TODAY, in dozens of cities and towns across the United States,
something remarkable happened: Thousands of people battling cancer, AIDS and
other terrible illnesses, their families, friends and supporters delivered
cease-and-desist orders to the federal Drug Enforcement Administration to stop
it from blocking their access to a needed medication.
Their request was so simple, so obviously correct that it is heartbreaking
that people -- many very seriously ill -- were forced to deliver their message
in this way, with many risking arrest. But as individuals who have found that
medical marijuana relieves their symptoms when conventional medicines fail,
they felt they had no choice: The federal government continues to fight an
irrational war against medical marijuana, and the sick and struggling are its
principal victims.
Make no mistake: The government's demonization of marijuana is irrational.
When I first published a study in the journal, Science, on marijuana's
physical and psychological effects back in 1968, I was certain that medical
use of the plant would be legal within five years. This is, after all, a
medicinal plant for which no fatal dose has ever been established and that has
been used in folk medicine for millennia.
Like all medicines, marijuana has its drawbacks, particularly in smoked
form. It is not a panacea. I support research into safer delivery systems such
as low-temperature vaporizers or inhalers, which offer the fast action of
inhaled medicine without the irritants found in smoke. Still, I have seen in
my own studies that marijuana is less toxic than most pharmaceutical drugs in
current use, and is certainly helpful for some patients, including those with
wasting syndromes, chronic muscle spasticity and intractable nausea.
Unfortunately, the only legal substitute available now -- a prescription
pill containing a synthetic THC, marijuana's main psychoactive component -- is
not EFFECTIVE enough for many patients. I hear regularly from patients that
the pill does not work as well as the natural herb, and causes much greater
intoxication.
I am far from alone in this view.

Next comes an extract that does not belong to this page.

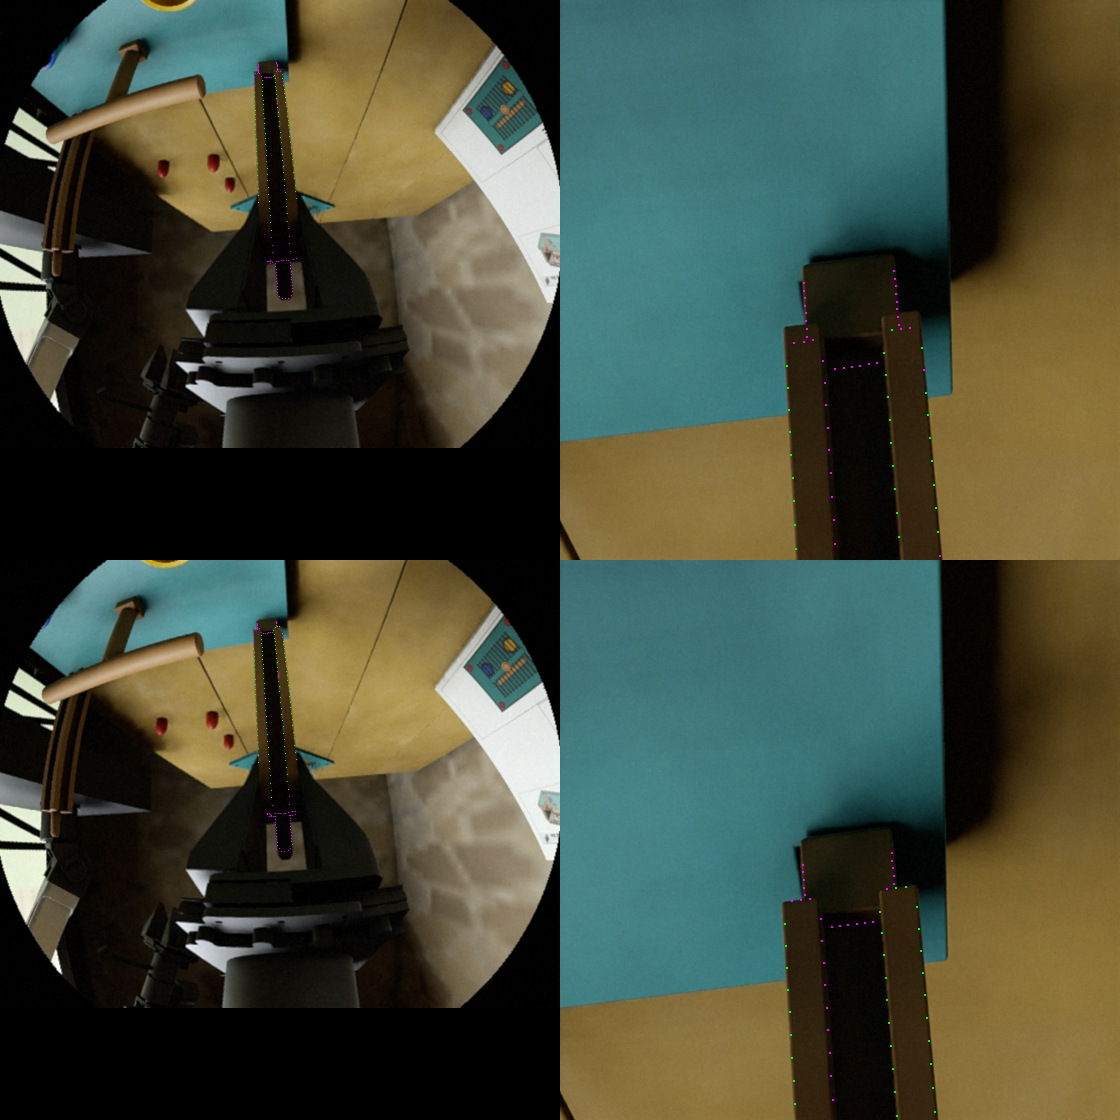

The Institute of Medicine, in a report
commissioned by the White House "drug czar," concluded in 1999 that there is
convincing evidence of marijuana's value in relieving nausea, weight loss, and
other symptoms caused by diseases such as AIDS, cancer and multiple sclerosis,
as well as by the harsh drugs often used to treat these conditions. The
institute concluded that for some patients the potential benefits clearly
outweigh the risks, and that ways should be found to make marijuana available
to them.
As a physician, I am frustrated that I cannot prescribe marijuana for
patients who might benefit from it. At the very least I would like to be able
to refer them to a safe, reliable, quality-controlled source.
But both the Clinton and Bush administrations have pursued a policy that
the New England Journal of Medicine has called "misguided, heavy-handed and
inhumane." They have declined to act on the Institute of Medicine's
recommendation, and have conducted a series of raids on medical marijuana
cooperatives operating legally under California law. Sick people are forced to
turn to street sources, or simply suffer without relief.
So it comes to this: Desperately ill people, their friends, families and
loved ones, standing outside DEA offices, pleading with their government not
to deprive them of medicine that relieves their suffering.
It should never have been necessary, and one can only hope that the
administration and Congress will listen.
Dr. Andrew Weil, director of the Program in Integrative Medicine of the College of Medicine, University of Arizona, is the author of "Eight Weeks to Optimum Health" (Ballantine, 1997).